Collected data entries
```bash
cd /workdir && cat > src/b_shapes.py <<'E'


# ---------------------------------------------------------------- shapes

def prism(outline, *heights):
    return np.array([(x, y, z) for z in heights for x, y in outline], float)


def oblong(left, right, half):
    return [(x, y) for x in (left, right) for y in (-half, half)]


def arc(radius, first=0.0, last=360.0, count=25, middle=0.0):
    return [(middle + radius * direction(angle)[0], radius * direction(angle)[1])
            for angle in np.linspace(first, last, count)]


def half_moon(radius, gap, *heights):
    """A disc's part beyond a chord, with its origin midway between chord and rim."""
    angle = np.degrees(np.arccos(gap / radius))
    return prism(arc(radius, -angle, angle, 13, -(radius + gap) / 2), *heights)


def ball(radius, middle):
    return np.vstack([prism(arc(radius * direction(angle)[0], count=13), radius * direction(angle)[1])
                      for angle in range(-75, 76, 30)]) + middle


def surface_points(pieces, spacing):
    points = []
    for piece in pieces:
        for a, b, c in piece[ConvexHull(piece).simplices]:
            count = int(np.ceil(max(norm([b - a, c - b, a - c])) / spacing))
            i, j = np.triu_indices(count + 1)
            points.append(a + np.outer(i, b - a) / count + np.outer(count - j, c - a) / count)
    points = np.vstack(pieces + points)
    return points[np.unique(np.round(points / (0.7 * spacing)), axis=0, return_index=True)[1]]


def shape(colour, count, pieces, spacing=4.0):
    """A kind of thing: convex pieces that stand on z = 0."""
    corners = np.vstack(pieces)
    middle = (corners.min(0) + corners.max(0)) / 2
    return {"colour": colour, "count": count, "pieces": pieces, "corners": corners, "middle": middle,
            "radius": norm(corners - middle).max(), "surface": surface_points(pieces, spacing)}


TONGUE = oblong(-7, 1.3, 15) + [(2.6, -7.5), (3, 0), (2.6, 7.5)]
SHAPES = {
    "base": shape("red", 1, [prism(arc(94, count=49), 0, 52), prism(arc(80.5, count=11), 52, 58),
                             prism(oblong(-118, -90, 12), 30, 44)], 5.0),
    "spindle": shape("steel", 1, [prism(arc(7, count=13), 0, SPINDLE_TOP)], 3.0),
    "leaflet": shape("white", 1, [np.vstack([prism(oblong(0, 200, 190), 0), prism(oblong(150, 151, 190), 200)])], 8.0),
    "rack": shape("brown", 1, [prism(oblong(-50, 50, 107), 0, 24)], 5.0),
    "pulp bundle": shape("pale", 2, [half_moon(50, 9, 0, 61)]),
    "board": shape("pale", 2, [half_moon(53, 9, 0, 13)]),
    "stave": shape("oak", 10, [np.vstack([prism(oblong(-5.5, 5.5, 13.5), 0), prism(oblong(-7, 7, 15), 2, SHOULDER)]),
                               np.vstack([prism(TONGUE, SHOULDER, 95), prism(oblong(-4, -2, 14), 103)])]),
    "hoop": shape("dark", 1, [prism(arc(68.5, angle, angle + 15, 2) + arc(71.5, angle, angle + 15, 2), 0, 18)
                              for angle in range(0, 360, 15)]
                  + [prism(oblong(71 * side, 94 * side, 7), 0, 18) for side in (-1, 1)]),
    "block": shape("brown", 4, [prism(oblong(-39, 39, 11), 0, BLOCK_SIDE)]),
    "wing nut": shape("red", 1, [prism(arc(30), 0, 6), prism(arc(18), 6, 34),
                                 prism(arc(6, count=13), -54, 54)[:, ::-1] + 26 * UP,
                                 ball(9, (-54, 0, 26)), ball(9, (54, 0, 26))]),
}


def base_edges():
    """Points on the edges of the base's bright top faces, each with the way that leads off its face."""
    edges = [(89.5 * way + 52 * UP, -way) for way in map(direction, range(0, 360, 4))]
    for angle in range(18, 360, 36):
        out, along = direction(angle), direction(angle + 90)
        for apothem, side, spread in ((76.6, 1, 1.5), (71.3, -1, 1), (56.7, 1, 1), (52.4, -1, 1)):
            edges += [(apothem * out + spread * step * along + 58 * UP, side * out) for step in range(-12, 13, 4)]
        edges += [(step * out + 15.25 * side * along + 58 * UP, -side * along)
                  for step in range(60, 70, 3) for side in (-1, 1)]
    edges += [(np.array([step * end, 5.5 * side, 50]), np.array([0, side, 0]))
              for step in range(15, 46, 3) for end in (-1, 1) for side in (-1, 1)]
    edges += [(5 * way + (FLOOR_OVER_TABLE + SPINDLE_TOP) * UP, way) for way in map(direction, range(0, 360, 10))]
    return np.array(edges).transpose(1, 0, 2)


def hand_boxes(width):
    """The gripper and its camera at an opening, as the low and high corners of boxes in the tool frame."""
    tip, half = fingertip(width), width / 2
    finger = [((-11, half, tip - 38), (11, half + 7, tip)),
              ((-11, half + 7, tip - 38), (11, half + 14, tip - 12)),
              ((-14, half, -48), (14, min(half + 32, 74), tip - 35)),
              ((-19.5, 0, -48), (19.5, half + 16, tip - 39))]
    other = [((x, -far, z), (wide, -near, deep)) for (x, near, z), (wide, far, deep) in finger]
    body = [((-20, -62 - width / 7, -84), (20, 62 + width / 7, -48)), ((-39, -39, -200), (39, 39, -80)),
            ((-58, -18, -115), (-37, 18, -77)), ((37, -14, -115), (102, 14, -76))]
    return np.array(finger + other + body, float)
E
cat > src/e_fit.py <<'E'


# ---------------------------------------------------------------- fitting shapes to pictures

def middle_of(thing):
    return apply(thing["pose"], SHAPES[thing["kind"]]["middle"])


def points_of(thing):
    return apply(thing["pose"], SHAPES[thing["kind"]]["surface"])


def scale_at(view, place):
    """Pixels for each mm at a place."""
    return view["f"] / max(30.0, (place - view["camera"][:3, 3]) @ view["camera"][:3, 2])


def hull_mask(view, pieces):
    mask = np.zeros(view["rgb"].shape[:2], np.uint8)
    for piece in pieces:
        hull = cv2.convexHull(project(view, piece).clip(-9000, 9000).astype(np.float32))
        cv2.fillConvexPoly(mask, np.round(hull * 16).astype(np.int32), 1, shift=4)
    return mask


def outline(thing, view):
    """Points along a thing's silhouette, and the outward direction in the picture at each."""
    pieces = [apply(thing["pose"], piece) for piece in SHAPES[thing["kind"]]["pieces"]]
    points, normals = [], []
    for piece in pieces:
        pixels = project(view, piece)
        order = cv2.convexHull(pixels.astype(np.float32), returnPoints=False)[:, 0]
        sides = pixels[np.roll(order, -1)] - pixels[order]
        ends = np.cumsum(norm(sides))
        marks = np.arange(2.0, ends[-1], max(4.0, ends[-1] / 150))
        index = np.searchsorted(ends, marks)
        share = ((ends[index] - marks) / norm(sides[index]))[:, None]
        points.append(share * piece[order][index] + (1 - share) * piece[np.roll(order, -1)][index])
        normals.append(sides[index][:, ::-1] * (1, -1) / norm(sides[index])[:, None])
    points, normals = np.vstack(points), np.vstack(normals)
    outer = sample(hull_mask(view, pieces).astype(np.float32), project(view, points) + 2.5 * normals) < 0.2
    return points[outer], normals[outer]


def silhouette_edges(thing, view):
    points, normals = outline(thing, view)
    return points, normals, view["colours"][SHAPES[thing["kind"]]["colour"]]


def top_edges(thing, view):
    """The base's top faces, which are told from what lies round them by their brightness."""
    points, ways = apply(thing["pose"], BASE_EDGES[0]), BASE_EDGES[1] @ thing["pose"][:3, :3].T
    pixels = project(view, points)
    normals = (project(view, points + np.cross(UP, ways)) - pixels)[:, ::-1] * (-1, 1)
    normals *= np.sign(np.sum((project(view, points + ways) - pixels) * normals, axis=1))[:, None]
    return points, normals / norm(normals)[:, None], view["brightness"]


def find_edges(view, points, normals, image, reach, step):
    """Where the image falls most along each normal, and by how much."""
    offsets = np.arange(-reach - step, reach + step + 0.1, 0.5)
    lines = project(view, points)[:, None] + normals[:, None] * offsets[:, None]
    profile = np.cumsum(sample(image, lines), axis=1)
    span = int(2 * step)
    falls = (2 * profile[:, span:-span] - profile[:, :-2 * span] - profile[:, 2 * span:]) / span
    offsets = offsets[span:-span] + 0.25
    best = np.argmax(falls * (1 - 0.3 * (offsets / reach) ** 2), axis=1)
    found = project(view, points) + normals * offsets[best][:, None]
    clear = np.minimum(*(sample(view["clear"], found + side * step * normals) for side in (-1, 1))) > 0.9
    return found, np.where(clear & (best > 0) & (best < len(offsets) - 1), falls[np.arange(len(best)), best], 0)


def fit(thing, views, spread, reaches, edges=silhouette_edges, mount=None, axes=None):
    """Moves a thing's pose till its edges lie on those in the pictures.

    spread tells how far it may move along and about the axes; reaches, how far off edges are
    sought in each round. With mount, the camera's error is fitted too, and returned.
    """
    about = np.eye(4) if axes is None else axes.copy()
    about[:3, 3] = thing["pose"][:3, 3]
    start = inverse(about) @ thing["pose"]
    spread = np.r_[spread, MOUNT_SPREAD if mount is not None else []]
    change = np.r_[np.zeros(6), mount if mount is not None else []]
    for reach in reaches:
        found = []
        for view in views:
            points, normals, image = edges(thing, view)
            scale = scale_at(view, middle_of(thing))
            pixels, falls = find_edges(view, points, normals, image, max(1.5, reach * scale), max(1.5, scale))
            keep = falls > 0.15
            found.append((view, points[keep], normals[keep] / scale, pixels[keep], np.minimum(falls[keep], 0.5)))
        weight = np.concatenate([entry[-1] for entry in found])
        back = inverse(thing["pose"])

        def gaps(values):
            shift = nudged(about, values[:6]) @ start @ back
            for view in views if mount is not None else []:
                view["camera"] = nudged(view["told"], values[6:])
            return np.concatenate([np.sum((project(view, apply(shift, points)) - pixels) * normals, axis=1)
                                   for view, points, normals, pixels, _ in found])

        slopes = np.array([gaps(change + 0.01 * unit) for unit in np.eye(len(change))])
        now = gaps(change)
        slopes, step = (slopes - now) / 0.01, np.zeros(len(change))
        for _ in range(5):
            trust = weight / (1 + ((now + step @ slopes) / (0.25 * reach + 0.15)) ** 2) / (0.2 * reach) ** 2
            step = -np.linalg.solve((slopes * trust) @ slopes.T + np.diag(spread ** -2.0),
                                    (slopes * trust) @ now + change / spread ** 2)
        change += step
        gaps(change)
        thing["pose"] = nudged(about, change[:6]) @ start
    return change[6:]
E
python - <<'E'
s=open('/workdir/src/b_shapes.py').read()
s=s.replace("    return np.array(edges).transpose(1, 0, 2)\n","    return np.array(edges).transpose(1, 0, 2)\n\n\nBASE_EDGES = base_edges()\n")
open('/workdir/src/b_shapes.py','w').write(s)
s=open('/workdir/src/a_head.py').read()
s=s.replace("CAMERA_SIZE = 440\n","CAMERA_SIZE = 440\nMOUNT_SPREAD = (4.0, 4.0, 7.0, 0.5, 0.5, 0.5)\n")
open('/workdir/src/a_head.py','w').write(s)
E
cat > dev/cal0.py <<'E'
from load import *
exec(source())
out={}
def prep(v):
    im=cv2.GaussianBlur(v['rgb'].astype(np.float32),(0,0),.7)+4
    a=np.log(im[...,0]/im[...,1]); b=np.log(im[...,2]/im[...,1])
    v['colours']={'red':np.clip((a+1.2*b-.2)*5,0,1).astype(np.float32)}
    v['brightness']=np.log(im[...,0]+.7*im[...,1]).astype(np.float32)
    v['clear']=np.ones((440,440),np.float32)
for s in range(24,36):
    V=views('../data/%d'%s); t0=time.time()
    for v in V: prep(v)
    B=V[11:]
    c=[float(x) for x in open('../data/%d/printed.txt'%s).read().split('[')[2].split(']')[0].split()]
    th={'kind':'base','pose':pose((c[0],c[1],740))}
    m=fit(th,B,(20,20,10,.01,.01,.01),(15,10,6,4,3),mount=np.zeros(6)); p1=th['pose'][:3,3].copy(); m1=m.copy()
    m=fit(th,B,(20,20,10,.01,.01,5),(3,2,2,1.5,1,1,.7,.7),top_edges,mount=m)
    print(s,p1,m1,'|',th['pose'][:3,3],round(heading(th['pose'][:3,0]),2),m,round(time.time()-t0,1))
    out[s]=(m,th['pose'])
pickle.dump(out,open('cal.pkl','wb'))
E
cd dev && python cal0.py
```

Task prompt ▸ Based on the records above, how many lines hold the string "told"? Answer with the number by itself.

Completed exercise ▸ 2